I funerali, organizzati dalla Lega socialista, furono celebrati in forma civile, rispettando il desiderio della defunta. Il corteo funebre, preceduto dalla banda cittadina, partì dalla sua abitazione, attraversò la via Emilia, piazza maggiore, via Farini, Porta castello per giungere al cimitero suburbano, dove parlarono l’avv. Cocchi, l’anticlericale signora Masoni-Spaggiari e l’anarchico Martinelli. Il corteo fu accompagnato dalle bandiere della Lega socialista, dell’Internazionale e da quelle di molti circoli.

Camillo si trovò dunque a fronteggiare uno dei periodi più difficili della sua vita. Al dolore per la perdita della sua amata compagna, si aggiunse infatti la preoccupazione di crescere la figlia di poco più di un anno e mezzo di età. Per fortuna lo coadiuvò nell’impresa la sorella Lia, che non lo abbandonò mai e seppe crescere la piccola Piera come una figlia.

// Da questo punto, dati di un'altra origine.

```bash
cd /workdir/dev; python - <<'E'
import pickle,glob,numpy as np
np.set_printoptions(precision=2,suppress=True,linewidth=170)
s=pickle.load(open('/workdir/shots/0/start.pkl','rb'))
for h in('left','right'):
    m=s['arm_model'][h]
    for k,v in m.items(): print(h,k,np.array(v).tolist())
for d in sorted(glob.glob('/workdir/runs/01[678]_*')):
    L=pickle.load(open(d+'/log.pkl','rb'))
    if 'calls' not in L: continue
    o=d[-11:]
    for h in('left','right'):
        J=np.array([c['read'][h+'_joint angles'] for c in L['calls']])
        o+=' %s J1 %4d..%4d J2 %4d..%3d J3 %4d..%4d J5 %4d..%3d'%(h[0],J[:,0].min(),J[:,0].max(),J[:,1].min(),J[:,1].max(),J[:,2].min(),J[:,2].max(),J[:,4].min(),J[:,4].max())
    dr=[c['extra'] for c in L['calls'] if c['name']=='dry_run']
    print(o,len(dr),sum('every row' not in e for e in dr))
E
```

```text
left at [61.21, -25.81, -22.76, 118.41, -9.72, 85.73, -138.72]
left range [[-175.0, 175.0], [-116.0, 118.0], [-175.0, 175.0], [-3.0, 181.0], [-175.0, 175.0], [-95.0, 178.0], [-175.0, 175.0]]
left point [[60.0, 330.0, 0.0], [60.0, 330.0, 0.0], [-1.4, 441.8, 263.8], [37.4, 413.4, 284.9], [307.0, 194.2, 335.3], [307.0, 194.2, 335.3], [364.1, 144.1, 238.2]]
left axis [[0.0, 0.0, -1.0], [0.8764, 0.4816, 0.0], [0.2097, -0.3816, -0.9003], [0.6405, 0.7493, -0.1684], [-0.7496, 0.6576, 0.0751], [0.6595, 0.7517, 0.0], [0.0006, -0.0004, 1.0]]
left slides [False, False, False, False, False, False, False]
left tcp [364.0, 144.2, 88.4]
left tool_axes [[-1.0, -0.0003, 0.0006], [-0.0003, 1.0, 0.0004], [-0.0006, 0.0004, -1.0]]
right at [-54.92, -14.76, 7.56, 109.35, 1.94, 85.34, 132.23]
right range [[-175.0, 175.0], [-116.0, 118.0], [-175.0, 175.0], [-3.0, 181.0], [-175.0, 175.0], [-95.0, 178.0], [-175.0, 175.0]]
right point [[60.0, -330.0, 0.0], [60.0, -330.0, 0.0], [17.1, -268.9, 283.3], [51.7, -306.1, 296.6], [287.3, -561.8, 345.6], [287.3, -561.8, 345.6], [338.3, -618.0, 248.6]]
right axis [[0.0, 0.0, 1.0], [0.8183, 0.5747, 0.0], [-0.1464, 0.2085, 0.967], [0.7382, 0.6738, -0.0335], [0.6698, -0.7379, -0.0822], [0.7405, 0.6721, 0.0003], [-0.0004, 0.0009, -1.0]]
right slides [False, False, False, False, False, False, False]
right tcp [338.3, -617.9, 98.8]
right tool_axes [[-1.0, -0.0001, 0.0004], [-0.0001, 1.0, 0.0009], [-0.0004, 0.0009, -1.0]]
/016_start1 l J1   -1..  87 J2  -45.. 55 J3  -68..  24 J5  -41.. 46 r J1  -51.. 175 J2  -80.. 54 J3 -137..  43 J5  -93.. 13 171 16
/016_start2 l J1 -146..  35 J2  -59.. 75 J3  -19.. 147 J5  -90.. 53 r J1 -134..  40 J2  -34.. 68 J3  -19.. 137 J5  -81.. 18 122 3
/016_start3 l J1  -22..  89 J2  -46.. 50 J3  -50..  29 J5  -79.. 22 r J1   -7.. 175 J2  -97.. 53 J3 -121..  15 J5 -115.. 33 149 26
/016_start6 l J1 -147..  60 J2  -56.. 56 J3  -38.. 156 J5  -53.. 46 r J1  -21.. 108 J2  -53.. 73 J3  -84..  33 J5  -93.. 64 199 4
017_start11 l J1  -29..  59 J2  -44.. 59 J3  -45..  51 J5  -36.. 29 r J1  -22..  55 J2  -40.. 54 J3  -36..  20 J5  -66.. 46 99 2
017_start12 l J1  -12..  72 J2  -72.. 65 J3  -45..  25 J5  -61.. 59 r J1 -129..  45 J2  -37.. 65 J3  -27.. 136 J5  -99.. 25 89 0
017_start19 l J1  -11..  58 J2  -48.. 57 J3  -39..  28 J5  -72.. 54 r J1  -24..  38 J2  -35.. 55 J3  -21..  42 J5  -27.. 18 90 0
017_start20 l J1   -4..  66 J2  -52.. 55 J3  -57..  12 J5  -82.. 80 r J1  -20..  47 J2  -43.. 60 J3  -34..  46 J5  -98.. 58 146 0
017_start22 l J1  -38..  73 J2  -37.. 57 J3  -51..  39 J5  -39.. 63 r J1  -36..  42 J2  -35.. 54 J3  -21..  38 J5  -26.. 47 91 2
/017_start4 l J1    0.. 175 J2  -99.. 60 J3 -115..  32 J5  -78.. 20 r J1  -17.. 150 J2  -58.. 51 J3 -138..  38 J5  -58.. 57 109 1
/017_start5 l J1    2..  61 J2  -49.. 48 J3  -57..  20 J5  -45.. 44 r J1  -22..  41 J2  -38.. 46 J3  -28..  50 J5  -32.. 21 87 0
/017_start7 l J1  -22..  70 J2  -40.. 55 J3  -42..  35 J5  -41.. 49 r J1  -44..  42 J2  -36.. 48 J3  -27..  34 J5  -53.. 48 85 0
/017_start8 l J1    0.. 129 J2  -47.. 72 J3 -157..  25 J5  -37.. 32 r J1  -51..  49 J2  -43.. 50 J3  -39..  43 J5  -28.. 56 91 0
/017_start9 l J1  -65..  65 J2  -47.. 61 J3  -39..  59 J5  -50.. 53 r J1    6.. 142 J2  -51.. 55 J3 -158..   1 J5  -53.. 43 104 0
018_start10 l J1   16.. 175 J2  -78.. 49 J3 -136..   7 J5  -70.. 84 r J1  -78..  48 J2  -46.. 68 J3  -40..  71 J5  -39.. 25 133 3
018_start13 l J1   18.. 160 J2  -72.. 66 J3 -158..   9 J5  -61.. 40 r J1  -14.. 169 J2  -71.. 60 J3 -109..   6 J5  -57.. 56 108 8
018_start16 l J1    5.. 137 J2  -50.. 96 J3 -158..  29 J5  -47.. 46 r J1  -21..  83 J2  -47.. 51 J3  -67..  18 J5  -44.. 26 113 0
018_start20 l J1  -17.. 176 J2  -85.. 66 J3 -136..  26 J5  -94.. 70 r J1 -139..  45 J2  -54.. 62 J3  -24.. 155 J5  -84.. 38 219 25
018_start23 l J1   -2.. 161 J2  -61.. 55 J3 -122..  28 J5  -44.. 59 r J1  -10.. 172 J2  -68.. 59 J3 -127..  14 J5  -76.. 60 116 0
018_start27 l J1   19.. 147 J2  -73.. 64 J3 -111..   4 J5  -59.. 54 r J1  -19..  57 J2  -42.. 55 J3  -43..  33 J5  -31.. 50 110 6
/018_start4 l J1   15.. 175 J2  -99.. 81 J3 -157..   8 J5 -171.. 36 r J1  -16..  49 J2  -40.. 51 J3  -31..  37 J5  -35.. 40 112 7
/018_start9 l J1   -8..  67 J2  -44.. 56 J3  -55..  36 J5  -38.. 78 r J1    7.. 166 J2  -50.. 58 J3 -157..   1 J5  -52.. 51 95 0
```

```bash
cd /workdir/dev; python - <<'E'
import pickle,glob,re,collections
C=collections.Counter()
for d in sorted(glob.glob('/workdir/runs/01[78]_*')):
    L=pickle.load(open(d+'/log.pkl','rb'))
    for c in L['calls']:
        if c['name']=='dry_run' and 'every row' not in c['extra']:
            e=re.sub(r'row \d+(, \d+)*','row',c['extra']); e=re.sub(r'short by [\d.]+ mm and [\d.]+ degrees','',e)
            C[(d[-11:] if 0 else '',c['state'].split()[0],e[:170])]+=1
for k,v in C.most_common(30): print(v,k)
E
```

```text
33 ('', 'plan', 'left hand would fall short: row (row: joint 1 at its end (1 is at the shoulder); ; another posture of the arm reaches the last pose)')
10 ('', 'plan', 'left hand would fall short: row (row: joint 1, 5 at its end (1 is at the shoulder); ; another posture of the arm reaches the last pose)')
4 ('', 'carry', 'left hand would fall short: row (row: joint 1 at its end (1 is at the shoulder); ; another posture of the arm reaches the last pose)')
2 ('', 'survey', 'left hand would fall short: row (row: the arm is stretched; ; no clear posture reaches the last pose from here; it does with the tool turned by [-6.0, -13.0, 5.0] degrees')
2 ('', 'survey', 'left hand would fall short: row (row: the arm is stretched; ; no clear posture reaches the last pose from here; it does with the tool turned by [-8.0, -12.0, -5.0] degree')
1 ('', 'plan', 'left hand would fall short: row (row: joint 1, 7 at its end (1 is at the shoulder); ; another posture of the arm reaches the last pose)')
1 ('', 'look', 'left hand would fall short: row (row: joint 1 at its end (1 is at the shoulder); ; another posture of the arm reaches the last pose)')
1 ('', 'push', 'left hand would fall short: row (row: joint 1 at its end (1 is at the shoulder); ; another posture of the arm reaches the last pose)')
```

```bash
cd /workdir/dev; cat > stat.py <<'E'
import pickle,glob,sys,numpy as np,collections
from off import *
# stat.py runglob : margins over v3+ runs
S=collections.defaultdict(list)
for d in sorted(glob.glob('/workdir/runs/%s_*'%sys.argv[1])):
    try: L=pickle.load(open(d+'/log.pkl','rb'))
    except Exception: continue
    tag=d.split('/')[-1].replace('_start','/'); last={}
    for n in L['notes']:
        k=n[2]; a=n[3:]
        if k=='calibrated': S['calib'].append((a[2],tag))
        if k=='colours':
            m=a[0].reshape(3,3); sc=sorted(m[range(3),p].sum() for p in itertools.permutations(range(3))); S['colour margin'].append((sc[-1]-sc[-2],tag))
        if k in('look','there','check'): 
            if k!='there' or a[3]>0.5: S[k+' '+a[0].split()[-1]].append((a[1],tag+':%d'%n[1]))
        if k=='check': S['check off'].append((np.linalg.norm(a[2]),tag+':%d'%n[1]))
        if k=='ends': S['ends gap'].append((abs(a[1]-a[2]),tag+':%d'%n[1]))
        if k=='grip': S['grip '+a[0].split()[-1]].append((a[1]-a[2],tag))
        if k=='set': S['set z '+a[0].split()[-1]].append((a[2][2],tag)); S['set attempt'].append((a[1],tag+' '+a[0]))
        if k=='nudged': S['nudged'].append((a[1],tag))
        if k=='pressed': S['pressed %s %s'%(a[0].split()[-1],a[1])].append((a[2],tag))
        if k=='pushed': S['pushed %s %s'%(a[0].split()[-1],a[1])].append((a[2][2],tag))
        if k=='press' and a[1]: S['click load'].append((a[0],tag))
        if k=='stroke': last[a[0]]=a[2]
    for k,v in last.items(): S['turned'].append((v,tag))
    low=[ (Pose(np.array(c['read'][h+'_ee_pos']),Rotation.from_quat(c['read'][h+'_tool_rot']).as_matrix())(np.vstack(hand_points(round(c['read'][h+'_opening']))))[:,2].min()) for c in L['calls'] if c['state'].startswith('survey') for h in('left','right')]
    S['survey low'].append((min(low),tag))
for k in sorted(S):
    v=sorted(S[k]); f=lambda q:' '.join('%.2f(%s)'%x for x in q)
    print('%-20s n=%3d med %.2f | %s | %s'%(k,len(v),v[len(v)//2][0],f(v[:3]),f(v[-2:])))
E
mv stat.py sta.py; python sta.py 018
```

L’animo sensibile e malinconico di Prampolini, già incline per natura a periodici momenti depressivi, ne soffrì molto. Solo l’affetto della figlia Pierina, delle sorelle e dei compagni furono in grado di sostenerlo e di rincuorarlo. Anche per questi motivi, oltre che per le sue indiscusse capacità giornalistiche e politiche, Turati e Anna Kuliscioff insistettero molto perché, alla vigilia del Congresso socialista di Genova del 1892, assumesse la direzione del giornale milanese e poi del neonato Partito dei lavoratori italiani, Lotta di classe.